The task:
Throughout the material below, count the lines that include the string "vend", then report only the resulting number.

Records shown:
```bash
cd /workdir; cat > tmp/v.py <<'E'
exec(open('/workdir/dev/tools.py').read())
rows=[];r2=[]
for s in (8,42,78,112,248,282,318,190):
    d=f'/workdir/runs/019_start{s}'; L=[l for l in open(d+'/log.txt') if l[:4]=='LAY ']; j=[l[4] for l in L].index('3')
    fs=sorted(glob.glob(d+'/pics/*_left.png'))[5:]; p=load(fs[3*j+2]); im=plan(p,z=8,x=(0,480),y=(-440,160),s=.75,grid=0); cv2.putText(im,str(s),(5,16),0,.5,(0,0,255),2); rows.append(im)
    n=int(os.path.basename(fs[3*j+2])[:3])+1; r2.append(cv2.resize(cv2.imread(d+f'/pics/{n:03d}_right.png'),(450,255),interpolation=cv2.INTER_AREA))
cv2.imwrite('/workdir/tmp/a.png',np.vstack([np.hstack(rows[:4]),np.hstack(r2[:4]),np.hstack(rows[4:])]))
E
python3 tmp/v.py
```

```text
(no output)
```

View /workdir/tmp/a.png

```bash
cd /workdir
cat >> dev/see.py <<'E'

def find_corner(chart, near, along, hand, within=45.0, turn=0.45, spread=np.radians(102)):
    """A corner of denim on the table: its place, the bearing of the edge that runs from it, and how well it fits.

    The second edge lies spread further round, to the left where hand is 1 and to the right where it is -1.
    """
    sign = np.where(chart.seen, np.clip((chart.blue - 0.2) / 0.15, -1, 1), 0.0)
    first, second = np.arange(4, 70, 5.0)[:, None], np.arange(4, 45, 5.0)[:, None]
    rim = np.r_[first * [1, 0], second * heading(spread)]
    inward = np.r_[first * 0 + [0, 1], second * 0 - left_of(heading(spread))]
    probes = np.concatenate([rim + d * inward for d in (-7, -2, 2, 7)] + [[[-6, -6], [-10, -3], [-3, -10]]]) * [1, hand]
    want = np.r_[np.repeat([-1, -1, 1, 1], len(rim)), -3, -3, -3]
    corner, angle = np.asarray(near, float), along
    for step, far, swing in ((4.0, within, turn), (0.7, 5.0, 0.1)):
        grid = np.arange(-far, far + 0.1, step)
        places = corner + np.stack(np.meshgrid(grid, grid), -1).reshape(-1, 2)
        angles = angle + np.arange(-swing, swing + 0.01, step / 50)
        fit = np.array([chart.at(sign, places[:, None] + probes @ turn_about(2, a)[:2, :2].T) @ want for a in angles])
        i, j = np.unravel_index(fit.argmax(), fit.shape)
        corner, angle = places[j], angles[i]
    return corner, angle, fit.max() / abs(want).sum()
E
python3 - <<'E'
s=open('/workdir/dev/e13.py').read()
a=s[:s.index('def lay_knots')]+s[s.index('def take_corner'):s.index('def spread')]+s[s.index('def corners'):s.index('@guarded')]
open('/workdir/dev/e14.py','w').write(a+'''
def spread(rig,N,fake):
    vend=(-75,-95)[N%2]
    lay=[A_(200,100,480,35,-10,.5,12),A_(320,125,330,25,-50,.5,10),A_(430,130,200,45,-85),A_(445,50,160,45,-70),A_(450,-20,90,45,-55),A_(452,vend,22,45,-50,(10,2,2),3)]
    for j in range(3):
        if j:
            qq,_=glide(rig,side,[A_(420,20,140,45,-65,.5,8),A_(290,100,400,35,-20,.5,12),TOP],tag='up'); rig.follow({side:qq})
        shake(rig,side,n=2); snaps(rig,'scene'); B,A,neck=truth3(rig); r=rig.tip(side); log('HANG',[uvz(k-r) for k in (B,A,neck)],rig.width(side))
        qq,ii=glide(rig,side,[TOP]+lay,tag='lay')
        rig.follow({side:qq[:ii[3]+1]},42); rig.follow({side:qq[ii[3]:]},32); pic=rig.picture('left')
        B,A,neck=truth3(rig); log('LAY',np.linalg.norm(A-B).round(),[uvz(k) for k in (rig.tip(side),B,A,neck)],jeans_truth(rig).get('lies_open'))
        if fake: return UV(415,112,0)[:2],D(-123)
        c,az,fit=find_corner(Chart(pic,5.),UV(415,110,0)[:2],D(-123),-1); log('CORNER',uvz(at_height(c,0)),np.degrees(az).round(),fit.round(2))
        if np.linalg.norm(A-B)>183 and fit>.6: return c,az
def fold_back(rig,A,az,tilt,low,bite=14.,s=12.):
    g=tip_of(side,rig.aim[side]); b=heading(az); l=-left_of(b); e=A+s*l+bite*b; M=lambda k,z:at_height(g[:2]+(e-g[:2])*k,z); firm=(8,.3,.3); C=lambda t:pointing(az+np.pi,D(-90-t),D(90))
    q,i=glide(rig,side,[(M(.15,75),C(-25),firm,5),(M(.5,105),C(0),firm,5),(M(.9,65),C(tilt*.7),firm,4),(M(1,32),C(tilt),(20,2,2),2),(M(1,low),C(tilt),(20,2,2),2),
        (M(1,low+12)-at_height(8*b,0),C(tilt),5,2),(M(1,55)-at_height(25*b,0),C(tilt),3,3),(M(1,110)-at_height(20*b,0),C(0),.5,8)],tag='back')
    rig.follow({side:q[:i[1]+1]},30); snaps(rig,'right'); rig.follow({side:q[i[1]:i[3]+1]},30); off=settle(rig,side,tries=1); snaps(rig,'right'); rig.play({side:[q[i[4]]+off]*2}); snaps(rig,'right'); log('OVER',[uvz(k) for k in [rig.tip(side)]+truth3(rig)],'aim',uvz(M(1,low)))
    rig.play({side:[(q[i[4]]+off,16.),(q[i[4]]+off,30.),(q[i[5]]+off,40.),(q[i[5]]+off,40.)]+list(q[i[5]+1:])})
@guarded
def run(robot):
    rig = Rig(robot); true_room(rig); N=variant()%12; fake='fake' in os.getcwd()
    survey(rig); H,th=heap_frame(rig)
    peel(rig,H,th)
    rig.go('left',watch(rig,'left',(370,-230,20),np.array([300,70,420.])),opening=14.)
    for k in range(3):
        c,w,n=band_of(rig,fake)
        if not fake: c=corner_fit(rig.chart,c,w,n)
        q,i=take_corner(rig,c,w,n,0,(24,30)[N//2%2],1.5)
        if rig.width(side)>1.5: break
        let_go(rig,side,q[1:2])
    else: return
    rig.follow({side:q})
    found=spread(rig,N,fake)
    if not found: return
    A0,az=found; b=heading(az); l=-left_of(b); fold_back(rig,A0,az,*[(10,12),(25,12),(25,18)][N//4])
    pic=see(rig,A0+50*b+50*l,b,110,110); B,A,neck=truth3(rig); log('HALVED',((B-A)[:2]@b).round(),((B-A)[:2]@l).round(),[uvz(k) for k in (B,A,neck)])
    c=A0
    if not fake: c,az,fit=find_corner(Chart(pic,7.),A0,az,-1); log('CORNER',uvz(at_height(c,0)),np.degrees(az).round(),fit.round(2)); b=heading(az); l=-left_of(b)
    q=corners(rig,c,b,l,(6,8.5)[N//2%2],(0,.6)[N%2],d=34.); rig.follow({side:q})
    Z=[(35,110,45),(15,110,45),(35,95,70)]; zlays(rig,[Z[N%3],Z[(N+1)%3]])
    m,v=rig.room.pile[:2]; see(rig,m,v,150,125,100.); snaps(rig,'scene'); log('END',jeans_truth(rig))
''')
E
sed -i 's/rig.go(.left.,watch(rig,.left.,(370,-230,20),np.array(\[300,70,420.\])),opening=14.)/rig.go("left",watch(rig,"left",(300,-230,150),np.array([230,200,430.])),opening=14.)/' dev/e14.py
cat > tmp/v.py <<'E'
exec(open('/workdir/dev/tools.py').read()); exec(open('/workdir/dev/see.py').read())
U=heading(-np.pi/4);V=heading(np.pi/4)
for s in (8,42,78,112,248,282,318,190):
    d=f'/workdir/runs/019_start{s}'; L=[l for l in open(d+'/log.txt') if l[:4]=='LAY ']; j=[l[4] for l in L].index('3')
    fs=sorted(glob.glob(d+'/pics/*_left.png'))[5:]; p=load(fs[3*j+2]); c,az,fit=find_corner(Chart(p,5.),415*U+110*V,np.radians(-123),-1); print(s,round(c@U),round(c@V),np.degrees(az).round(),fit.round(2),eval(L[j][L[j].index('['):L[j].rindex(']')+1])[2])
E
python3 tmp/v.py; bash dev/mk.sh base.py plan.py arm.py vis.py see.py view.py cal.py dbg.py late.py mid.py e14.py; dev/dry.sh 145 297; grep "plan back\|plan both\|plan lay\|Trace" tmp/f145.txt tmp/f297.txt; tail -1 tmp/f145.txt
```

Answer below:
2